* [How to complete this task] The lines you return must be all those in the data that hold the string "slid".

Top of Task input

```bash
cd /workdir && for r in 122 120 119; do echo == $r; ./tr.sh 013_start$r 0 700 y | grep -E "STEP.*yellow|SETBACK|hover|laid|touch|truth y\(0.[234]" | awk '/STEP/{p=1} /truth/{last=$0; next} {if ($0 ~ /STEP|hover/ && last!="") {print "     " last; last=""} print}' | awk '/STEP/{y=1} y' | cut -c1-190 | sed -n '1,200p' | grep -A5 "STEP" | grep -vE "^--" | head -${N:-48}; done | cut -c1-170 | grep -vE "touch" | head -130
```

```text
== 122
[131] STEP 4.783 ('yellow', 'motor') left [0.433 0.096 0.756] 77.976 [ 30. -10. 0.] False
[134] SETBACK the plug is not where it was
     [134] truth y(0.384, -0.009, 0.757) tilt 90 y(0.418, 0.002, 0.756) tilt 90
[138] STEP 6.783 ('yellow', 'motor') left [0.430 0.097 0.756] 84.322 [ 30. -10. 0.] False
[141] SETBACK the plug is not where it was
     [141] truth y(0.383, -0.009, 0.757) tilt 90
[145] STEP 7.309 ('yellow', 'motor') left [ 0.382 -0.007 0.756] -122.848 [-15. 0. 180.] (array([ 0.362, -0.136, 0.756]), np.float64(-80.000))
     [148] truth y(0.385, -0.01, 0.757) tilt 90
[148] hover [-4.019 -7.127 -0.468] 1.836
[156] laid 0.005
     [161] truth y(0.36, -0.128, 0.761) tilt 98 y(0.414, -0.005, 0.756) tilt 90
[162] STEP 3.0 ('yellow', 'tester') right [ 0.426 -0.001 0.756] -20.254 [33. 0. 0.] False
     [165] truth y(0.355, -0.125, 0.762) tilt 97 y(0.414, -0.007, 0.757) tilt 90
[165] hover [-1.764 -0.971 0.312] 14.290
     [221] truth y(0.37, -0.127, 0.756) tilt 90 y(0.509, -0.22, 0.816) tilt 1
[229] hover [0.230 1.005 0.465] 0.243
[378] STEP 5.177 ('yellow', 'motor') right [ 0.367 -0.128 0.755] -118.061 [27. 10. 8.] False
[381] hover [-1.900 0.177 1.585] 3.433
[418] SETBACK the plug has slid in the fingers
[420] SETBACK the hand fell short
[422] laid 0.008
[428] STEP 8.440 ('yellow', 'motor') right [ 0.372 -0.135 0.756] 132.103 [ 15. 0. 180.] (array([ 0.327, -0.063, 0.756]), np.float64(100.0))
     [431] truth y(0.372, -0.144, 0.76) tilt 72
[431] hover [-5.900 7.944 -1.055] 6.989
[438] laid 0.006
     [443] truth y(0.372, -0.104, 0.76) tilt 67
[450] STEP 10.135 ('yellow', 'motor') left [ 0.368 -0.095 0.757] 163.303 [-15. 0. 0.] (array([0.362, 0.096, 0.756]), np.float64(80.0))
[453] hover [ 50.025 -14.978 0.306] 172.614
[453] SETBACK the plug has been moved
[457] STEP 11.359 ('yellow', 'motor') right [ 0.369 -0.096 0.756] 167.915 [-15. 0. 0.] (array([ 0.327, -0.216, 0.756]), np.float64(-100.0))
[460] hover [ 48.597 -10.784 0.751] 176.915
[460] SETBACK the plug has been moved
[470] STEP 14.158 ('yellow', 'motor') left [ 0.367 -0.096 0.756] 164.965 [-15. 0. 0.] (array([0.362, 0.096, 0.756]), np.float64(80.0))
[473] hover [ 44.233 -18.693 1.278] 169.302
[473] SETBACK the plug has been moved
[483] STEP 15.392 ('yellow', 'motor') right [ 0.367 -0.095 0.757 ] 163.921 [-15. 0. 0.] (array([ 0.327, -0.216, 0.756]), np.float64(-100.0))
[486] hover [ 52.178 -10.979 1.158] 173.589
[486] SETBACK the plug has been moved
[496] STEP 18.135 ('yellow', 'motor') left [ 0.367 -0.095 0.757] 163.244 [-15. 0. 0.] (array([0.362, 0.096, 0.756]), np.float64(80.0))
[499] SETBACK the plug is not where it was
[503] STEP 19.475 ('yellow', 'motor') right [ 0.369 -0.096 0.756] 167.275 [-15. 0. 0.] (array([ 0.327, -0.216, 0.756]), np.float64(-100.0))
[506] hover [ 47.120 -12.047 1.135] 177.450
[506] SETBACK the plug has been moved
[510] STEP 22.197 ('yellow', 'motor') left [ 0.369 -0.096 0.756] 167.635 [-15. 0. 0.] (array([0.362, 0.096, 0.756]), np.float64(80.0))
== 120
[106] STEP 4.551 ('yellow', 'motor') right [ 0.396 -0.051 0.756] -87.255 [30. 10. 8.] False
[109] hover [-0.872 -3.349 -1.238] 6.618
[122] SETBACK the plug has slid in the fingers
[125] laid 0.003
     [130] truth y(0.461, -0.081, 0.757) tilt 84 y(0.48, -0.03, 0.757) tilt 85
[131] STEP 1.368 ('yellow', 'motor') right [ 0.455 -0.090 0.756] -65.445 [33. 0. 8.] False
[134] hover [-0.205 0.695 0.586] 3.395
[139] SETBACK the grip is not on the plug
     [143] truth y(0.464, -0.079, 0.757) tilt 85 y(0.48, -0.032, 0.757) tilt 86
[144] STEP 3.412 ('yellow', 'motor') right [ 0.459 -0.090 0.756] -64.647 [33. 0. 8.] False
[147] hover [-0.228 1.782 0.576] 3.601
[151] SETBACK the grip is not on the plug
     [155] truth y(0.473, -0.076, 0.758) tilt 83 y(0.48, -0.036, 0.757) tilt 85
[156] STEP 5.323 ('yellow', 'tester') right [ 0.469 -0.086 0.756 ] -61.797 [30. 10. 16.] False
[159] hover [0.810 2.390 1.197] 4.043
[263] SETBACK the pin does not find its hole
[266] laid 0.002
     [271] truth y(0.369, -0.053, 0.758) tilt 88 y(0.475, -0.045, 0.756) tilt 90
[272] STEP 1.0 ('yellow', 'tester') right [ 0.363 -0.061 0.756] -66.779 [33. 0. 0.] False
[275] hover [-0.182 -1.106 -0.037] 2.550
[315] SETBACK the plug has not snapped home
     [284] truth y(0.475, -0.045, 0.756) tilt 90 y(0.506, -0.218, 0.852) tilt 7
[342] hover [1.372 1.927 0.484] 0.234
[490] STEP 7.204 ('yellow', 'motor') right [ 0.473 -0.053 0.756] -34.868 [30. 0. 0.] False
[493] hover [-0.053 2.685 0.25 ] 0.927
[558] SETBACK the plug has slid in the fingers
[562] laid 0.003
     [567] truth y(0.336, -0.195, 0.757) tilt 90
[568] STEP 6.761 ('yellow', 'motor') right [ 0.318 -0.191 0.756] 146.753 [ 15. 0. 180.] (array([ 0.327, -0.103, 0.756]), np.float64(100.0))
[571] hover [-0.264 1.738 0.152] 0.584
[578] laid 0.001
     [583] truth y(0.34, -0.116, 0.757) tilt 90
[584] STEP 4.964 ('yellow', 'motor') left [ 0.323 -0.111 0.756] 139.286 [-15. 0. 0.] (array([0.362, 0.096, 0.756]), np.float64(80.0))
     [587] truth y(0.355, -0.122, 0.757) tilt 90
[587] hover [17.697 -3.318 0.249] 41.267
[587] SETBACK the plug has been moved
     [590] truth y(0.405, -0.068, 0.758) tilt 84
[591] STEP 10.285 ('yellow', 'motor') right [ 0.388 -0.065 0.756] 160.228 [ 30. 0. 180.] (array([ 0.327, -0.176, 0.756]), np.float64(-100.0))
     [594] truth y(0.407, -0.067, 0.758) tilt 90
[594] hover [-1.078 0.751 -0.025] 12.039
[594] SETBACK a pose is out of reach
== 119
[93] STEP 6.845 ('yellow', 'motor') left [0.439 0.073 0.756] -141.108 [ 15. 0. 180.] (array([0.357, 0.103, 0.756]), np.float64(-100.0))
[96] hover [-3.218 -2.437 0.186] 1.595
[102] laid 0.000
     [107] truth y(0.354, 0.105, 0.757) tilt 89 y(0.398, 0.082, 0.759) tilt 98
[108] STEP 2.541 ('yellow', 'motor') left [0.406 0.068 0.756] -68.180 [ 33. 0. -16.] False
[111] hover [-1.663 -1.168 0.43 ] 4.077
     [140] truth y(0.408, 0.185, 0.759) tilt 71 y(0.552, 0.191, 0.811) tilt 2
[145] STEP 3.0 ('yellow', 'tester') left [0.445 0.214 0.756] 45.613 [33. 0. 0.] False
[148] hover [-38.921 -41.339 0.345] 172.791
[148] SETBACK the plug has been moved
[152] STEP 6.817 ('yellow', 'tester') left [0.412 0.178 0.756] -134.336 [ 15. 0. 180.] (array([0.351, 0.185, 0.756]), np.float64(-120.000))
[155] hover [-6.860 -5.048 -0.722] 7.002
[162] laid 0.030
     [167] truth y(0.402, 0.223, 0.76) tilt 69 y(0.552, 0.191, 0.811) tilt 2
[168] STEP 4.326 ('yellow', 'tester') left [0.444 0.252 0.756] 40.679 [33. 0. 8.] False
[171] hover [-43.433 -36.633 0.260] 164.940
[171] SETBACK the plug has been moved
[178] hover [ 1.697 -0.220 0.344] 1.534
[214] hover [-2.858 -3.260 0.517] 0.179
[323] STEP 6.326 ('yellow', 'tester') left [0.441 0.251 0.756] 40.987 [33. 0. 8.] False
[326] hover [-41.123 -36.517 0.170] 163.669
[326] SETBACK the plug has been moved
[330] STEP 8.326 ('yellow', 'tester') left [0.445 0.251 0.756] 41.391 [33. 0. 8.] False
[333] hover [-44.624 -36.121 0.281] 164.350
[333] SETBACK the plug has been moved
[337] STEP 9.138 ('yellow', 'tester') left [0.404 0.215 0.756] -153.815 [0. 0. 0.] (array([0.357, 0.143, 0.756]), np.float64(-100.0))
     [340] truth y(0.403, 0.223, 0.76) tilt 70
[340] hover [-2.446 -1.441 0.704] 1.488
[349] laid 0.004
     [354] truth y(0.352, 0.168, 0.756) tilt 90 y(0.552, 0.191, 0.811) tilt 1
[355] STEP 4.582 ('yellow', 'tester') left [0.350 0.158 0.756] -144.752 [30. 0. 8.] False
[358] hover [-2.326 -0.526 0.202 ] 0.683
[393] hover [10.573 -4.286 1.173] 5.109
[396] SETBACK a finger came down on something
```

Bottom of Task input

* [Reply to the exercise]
[418] SETBACK the plug has slid in the fingers
[122] SETBACK the plug has slid in the fingers
[558] SETBACK the plug has slid in the fingers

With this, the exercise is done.